Be The Answer for Allanah Hope

25 11 2010

To learn more about Joint Council’s National Adoption Month Advocacy Campaign-Click Here

Post Halloween festivities, I sit and reminisce on my children’s preoccupation with pumpkins, ghosts & spirits. There is something about the fall season that inevitably brings thoughts of those children who will never know the fun of knocking door-to-door shouting out “Trick or Treat,” thrusting a bag under the nose of whomever answers, with comments like, “well who have we got here … a beautiful Princess and Spiderman…?” as they turn smiling to gather goodies to donate to the “party.” The fall also brings thoughts of tender moments, as partied-out children are tucked into a warm bed and kissed goodnight.  Safe. With a Family. Although these thoughts of happy children are constant images this time of year also brings me thoughts of the children who died without the caress of a parents hand, without being tucked in at night or without the love of a family.

Some of the little ones that cross my mind, I had the privilege to hold, if only for brief moments.  Others worked their way into my heart through the screen on my laptop. All of them precious. All alone.

One little girl in particular, who stands out in my mind,  she to me,  represents all those who are now angels. This is the story of how we briefly met:

We were working late in the orphanage preparing a physiotherapy-style playroom for the children when we were quickly alerted by co-volunteers that help was needed to help feed 13 babies in the “newly-admitted” isolation room. Four of us rushed to assist. The one staff care-giver there was on auto drive immediately helping those she could, but her depleted soul could not be hurried by the three or four who still had the will to cry. Time had made her shield her heart and still her emotions. This was the only way for her to stay at this work.

We each picked up an infant and helped feed them.  Well, to be exact my baby did not seem to need help – she would not let go to come up for air. Drinking too fast, an intermittent choking cough did not make the child I was holding release her grip. She wanted that formula with all her little might and was going to do anything to get it. I became aware that my friends were also having difficulties feeding their little ones. One in particular called out for help as her baby was choking, or rather not swallowing at all. This little girl had challenging medical needs, which forced the Mom with experience in caring for children with cleft lip/palate to swiftly do her best. Drop by single drop she managed to feed this baby a couple of ounces. Less than an hour later, emotionally drained, we departed. That night was one we truly will never forget.
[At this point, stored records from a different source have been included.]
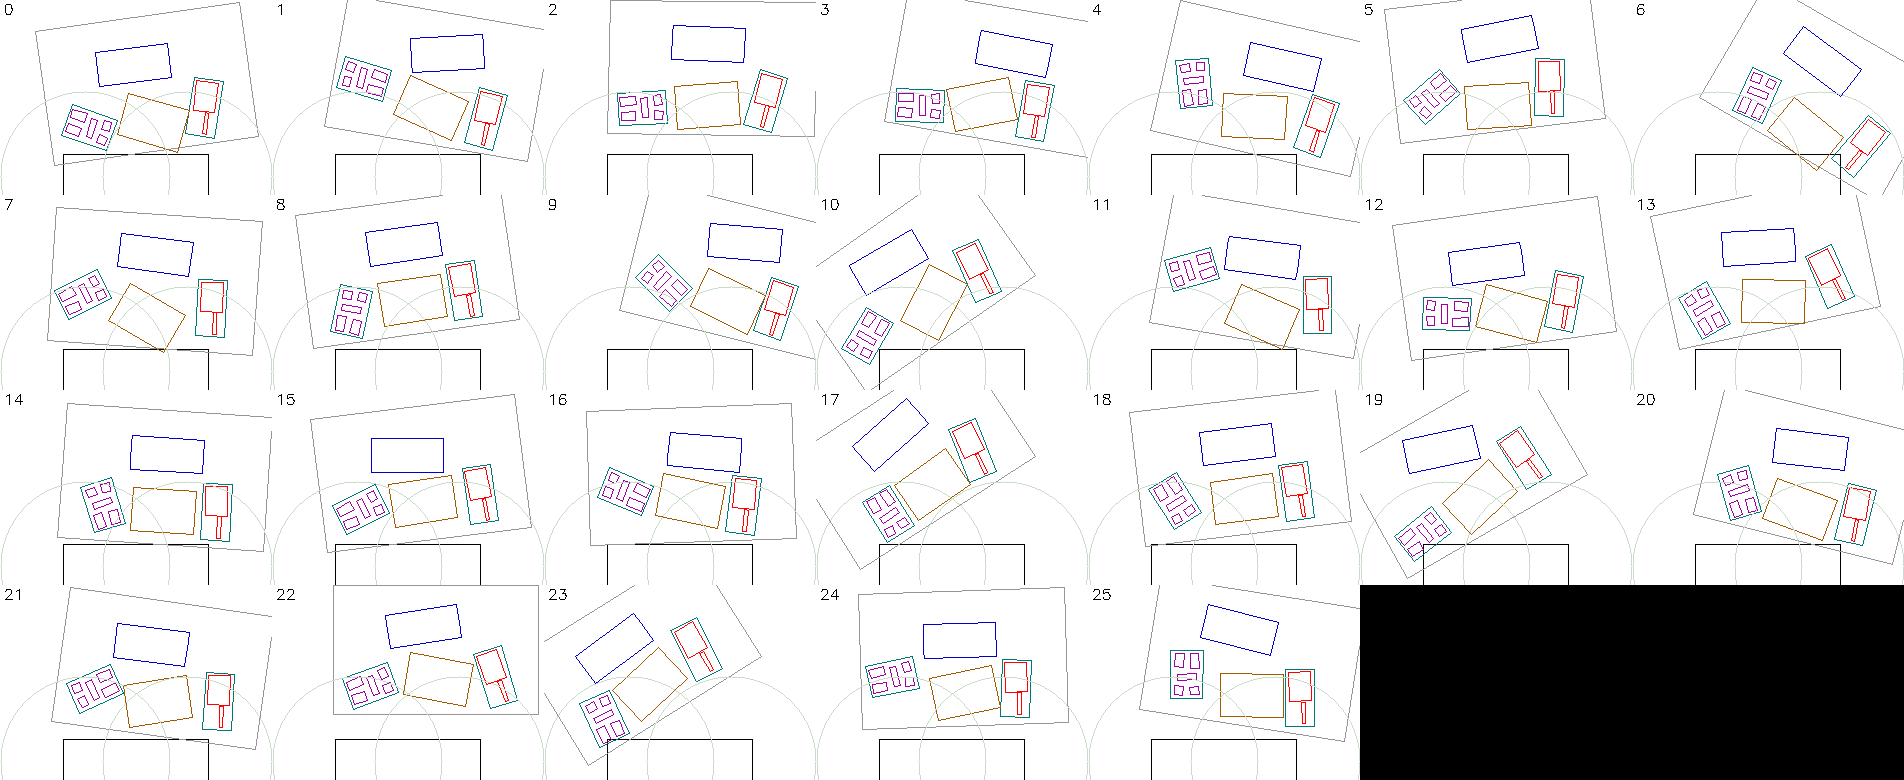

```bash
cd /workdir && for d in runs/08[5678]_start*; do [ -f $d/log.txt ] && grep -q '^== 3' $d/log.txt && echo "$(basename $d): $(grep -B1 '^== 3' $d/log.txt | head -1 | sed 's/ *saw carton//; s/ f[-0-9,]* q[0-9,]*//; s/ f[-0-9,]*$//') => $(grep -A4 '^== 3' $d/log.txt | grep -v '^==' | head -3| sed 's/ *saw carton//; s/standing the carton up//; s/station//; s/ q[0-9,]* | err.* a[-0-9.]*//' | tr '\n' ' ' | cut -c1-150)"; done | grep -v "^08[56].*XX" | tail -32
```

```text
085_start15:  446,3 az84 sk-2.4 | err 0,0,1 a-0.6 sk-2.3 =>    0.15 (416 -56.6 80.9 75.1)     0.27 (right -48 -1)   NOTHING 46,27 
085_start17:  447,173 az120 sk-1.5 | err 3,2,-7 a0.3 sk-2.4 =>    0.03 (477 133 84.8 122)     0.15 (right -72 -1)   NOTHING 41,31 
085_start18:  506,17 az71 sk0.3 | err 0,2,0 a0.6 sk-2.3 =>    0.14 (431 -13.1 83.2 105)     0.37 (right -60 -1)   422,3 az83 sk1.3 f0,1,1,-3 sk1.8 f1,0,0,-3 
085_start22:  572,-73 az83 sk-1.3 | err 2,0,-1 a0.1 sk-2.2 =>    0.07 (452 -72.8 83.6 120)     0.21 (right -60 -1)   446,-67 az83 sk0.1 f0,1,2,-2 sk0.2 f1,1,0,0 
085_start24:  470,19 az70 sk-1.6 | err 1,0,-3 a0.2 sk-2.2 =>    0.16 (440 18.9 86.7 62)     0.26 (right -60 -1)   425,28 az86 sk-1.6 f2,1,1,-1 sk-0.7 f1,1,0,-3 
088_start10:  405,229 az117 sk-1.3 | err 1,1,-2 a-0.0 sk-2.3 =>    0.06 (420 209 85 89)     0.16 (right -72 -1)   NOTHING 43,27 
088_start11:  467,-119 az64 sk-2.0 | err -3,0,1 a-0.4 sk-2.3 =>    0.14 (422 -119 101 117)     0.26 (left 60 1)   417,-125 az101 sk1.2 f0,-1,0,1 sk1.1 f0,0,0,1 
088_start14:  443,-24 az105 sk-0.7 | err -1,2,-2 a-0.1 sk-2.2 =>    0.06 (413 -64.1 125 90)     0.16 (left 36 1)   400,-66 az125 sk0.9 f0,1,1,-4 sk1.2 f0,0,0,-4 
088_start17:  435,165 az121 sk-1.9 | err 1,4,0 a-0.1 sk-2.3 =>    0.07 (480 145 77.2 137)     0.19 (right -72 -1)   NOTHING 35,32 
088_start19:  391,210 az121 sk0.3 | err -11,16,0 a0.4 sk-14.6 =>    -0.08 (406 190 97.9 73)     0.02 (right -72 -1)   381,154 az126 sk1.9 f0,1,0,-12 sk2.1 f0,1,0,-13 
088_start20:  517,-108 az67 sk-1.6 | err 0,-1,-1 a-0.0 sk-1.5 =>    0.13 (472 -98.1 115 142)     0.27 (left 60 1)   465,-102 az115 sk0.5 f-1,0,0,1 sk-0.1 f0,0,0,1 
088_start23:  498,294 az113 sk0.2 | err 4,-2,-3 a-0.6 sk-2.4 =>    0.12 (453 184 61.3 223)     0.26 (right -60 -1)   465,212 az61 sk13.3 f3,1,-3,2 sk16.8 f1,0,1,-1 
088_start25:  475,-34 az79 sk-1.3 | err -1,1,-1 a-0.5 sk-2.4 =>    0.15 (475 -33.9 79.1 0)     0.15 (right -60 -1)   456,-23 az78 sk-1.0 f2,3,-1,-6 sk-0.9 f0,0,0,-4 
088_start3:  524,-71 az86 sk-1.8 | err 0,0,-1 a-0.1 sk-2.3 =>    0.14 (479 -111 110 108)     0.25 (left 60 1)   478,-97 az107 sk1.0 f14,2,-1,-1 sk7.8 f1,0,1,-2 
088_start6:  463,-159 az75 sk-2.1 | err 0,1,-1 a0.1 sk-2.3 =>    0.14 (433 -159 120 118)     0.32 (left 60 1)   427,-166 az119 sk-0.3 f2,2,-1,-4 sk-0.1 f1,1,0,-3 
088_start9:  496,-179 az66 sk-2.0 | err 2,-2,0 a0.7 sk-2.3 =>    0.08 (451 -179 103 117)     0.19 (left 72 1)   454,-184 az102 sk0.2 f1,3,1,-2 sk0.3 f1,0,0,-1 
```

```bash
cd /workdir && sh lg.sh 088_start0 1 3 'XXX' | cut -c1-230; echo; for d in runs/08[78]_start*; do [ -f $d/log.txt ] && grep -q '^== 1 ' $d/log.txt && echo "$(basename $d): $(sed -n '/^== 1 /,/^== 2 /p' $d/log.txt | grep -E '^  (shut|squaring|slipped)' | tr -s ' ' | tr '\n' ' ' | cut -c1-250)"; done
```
We returned home, each to our home country, to be nurtured by the warmth of our families. But we could not forget that little baby with feeding trouble from that night in the orphanage – how was she doing?

Sadly we learned she had died. Died without a family to hold her close or whisper her name as she left this world. The thought of this weighs an ache in my heart. Every time I reach out to comfort my children, or look into their frightened eyes to reassure or kiss their bumped or bruised limb, I am so thankful I can share those moments and calm their fears. But as I wrap my arms around them I ache just a little bit more knowing many will never, and have never, known this comfort. Many have left this world alone and unnamed.

Our group of volunteers could not hold that little girl as she departed our world but together we named her, Allanah Hope (baby of Hope) Shan Koukkari. I light a candle today, as I do each year at this time and think of you…and the many other children who have passed alone. You are remembered by me. Your light shines bright in me.

Julie Flynn Coleman

Today,  many of us will sit around with our family and  give thanks. Thousands of children will not. Be the answer for Allanah Hope  and other children who do not have this luxary. Write a  small thank you note (or show your appreciation in another way) to  a social worker, judge, or anyone else who has had a positive impact in your adoption or somebody else’s adoption process.